IFE Italia

La 194 non si tocca

di Nicoletta Pirotta
domenica 27 novembre 2022

"È questo il tempo di mettere in discussione la legge 194 sull’interruzione volontaria della gravidanza (IVG) visti alcuni suoi pesanti limiti? Lo chiedo perchè mi è capitato di leggere o ascoltare voci in tal senso anche all’interno del mondo femminista.
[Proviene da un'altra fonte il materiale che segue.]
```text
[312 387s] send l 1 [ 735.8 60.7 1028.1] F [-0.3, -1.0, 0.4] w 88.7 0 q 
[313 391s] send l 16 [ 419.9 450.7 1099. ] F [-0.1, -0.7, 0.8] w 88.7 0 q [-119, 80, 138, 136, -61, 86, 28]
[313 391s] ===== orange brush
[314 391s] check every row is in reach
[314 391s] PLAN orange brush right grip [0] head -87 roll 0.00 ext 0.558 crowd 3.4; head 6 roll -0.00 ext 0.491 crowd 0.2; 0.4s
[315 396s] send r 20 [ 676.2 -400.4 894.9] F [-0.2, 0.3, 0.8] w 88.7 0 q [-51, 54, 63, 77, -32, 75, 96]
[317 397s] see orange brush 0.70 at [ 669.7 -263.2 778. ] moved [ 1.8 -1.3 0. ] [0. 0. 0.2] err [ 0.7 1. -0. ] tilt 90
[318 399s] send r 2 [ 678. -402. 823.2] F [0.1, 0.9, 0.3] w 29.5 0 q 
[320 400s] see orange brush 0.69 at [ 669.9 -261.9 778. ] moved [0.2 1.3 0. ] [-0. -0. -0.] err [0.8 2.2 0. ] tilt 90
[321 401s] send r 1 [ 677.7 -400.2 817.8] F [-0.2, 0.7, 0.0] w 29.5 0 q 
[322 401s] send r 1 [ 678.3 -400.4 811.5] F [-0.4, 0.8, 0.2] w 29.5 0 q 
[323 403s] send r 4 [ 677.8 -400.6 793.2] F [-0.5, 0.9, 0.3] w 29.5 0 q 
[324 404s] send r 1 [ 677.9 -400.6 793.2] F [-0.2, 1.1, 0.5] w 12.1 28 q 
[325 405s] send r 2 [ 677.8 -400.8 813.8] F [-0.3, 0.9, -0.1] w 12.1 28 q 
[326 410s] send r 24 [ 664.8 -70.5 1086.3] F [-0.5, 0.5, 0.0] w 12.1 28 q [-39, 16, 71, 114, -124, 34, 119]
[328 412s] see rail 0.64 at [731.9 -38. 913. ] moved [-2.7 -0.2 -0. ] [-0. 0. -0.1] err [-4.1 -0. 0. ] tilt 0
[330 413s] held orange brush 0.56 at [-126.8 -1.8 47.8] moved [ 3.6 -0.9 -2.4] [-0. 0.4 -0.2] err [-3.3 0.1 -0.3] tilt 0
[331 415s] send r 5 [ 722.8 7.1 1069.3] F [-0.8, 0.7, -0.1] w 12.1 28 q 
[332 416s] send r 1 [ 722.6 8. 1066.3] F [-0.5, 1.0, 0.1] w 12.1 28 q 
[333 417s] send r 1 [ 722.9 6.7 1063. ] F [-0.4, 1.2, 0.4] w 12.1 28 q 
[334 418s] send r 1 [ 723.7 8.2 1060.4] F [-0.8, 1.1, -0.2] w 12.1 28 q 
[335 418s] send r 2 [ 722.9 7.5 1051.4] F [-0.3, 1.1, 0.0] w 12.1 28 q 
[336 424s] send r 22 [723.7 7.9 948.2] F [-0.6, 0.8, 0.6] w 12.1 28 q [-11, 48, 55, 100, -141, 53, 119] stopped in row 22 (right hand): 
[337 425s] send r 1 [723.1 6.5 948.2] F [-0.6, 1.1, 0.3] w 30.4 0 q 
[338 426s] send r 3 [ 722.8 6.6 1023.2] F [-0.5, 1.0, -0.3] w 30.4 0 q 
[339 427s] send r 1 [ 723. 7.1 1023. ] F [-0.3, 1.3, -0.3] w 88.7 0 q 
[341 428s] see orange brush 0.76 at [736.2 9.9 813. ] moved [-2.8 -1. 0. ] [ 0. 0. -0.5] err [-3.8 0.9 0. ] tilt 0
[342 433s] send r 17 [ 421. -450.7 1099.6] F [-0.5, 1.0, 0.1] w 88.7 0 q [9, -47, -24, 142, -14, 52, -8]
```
Poichè ciò mi ha preoccupato provo a spiegare perché io credo che la 194 vada ancora difesa.(...)"

È questo il tempo di mettere in discussione la legge 194 sull’interruzione volontaria della gravidanza (IVG) visti alcuni suoi pesanti limiti? Lo chiedo perchè mi è capitato di leggere o ascoltare voci in tal senso anche all’interno del mondo femminista. Poichè ciò mi ha preoccupato provo a spiegare perché io credo che la 194 vada ancora difesa.

La legge 194 vede la luce il 22 maggio 1978. Fino ad allora l’interruzione volontaria di gravidanza era regolata dal Codice Penale ed era considerata un reato. Poco più di un anno prima, precisamente nel gennaio del 1977, l’UDI (Unione Donne Italiane) pubblicò Sesso amaro, libro nel quale vennero raccolte le testimonianze di oltre trentamila donne su maternità, sessualità, aborto. La sua lettura (che mi permetto di consigliare anche oggi) consentì di conoscere e capire quanto la vita delle donne fosse segnata da prevaricazioni, ignoranza, solitudine e sofferenza. E di comprendere quindi quanto fosse necessaria una legge sull’interruzione volontaria della gravidanza. Con Sesso amaro l’aborto, fino ad allora pratica clandestina vissuta in solitudine e rischiosa per la salute (numerose furono le donne che persero la vita) divenne argomento non solo di discussione sui media ma sopratutto di mobilitazione e di lotta.

Il discorso sulla scelta o meno di essere madri il movimento femminista lo aveva posto ancor prima dell’uscita del libro e lo aveva posto come problema politico su cui discutere collettivamente per sfidare il sistema patriarcale. Questo positivo e generalizzato fermento, dentro un clima sociale e politico favorevole al conflitto di classe e di genere, fece sì che il movimento delle donne riuscisse a favorire un’utile convergenza fra differenti esperienze femministe e femminili divenendo protagonista di imponenti mobilitazioni per pretendere che l’IVG non fosse più considerata reato e che le donne potessero accedervi liberamente e in sicurezza, scegliendo se essere madri oppure no.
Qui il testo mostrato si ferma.